I awoke a little bit later. April was still asleep. I sat there for a minute and just let my eyes drink in her beauty. She was naked and breathing deeply as she dreamed.
I got up and looked at the time. It was just after three and sun was out now. I went into the kitchen and looked in the fridge. April had gotten a few nice steaks on her trip to the store earlier. I got them out and made up my favorite marinade to let them soak in for awhile. I was starving so I ate a light lunch to tide me over and went outside.
It was gorgeous out. The dreariness of the rain and fog was gone. I started some charcoal in the stone grill that I had built earlier this year, figuring that barbequed steaks was the only way to go. I started my way towards the lake. I looked around me and remembered following my naked sister down the same path I was walking now. Unreal, who would have ever thought that the events of the past few days would happen to anybody much less myself.
When I got down to the dock I opened the boat house door and got out my fishing pole and tackle. I stepped back out on the dock and picked up April's tank top that we had left out there earlier. I hung it on a nail on the side of the boat house and walked out to the end of the dock. I sat down and put a spinner on the end of my line and cast out into the still water.
Fishing had always been therapeutic for me. A great time to let your mind catch up with your thoughts and to sort everything out. I thought about April. I felt guilty in a way. My big sis, the woman that I loved as a sister had been nothing but a sexual desire for much of the past two days. I thought about the future and prayed that this would never come back to be a rift in our relationship.
Man it was hot out. Amazing how just a couple of hours could change the weather. I stood up and stripped my shirt off, kicked my sandals to the side and dove into the semi-chilly lake.
I swam under water for as far as I could and then came up for a deep breath of air. I shook my head to clear my ears of the water and thought of April again. I couldn't get her out of my head. I treaded water for a second just scanning the surface of the lake. I turned to swim back to the dock just in time to see April coming down the boardwalk towards me.
"Hey little bear" she yelled as I started swimming towards her.
I didn't say anything until I was pulling myself out of the water and onto the dock.
"Hey sis, did you sleep well?" I asked.
"Just what I needed after last night and this morning." She said as she smiled at me.
I felt the twinge of guilt hit me again as I watched April lay a beach towel down on the dock. Once again I was in awe of her beauty. She had discarded the pigtails and had her auburn hair pulled back in a pony tail. She was wearing a white spaghetti strap bikini top. Her perfect tits filled the material out fully and it accented her tan skin wonderfully. She had on a pair of "Daisy Dukes" and wore sandals on her manicured feet. She had on a pair of "Jackie O" sunglasses, big white rims with black lenses.
She sat down on the towel, folded one her legs over the other and leaned backwards thrusting her tits out into the sun. "Wow is it ever beautiful out here now," she remarked.
"I know" I responded. "Never thought it would be this way after the way it was raining this morning."
"But wasn't it wonderful this morning Little Bear? Have you ever made love in the rain before? I haven't but it was better than I could ever imagine," she said with a big smile.
"April, do you think what we have been doing is okay?" I asked with definite concern in voice.
"I have my doubts and maybe we let things happen a little too quickly. I'll tell you what, no physical contact for two weeks and if we miss it and still want it we can let things happen the way they should. I never want us to feel forced to please each other sexually or obligated as one might in a relationship. So let's just live like most people think a brother and sister should and make up our minds on how our relationship should be" April said without hesitation looking me straight in the eye and never losing her smile.
I smiled back with relief and said, "sounds perfect to me sis."
The rest of the afternoon was wonderful. The evening too, we had a great dinner and watched a movie. April and I kept our distance from each other but still gave hugs and didn't jump at accidental contact. Things were comfortable and I had a clear conscience.
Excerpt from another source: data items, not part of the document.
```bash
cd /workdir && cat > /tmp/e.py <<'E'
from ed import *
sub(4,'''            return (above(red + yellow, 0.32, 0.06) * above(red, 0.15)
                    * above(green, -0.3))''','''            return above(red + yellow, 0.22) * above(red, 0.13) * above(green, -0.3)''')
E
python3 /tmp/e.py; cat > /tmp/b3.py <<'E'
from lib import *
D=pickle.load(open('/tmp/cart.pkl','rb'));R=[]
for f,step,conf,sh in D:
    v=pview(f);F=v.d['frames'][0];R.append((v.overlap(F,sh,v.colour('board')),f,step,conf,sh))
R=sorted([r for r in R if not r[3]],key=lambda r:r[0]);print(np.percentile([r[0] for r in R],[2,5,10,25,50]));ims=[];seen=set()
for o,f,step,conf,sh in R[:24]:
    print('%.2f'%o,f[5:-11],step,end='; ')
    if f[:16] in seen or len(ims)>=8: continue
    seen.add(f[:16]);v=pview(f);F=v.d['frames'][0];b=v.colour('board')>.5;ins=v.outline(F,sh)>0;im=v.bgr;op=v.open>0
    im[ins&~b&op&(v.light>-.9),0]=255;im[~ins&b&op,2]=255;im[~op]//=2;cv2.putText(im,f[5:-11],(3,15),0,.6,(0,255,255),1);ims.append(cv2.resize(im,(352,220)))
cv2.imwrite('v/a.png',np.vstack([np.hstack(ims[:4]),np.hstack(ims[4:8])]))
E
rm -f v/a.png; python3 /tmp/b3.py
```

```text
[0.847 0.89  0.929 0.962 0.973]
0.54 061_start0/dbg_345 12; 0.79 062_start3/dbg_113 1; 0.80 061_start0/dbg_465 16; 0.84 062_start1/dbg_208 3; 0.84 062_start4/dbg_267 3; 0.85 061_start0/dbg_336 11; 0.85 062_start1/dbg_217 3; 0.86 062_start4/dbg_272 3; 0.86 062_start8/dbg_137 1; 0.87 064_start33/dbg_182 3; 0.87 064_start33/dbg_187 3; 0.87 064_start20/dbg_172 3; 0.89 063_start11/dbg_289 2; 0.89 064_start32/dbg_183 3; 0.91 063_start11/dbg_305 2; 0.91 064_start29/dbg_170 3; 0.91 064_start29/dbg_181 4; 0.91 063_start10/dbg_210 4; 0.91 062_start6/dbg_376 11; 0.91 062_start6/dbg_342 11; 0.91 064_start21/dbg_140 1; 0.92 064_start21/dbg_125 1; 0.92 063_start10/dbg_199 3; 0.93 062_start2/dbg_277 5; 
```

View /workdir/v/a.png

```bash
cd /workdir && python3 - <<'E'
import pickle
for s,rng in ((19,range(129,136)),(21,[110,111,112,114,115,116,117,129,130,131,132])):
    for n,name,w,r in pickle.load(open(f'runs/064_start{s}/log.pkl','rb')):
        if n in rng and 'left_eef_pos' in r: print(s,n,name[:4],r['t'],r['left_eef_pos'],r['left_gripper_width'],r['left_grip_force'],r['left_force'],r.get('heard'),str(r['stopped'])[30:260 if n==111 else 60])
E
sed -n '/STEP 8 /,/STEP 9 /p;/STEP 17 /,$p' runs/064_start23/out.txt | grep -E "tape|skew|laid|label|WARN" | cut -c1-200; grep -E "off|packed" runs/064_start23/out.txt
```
I went to work the next morning and came home to another wonderful meal. April made my favorite, lasagna, and we drank some wine and talked. Since we never had got a bed for April to stay in we shared mine but we both kept to ourselves.
I must admit this was a little different but this was "right," the way that things should be I reassured myself.
Work was hell that week as we had two concerts in town and not to mention a local auto show that we had to supply the beverages for. I was busy and I think it helped me get through the week without the physical contact with April. On Friday though, things changed when I got home.
It was the first night that I could actually relax and just hang out. April had made dinner again and we sat around and talked about our week. It was the first time all week that I looked at April without all the stress from work on my mind. I was reminded of how beautiful she was. She had been cleaning the house so she wasn't all dressed up or anything but she had on a black sports bra which showed off her ample perky bosom and her tight flat stomach. She had her hair pulled back in the pigtails again which is a big weakness of mine. She was wearing short shorts which showed off her long toned legs. I watched her walk into the kitchen and mind flashed back to her legs wrapped around my body. Her hips writhing against mine as my cock slid in and out of that tight pussy. Those perfect tits in my face as I suckled on her delicate nipples. I could feel myself getting hard.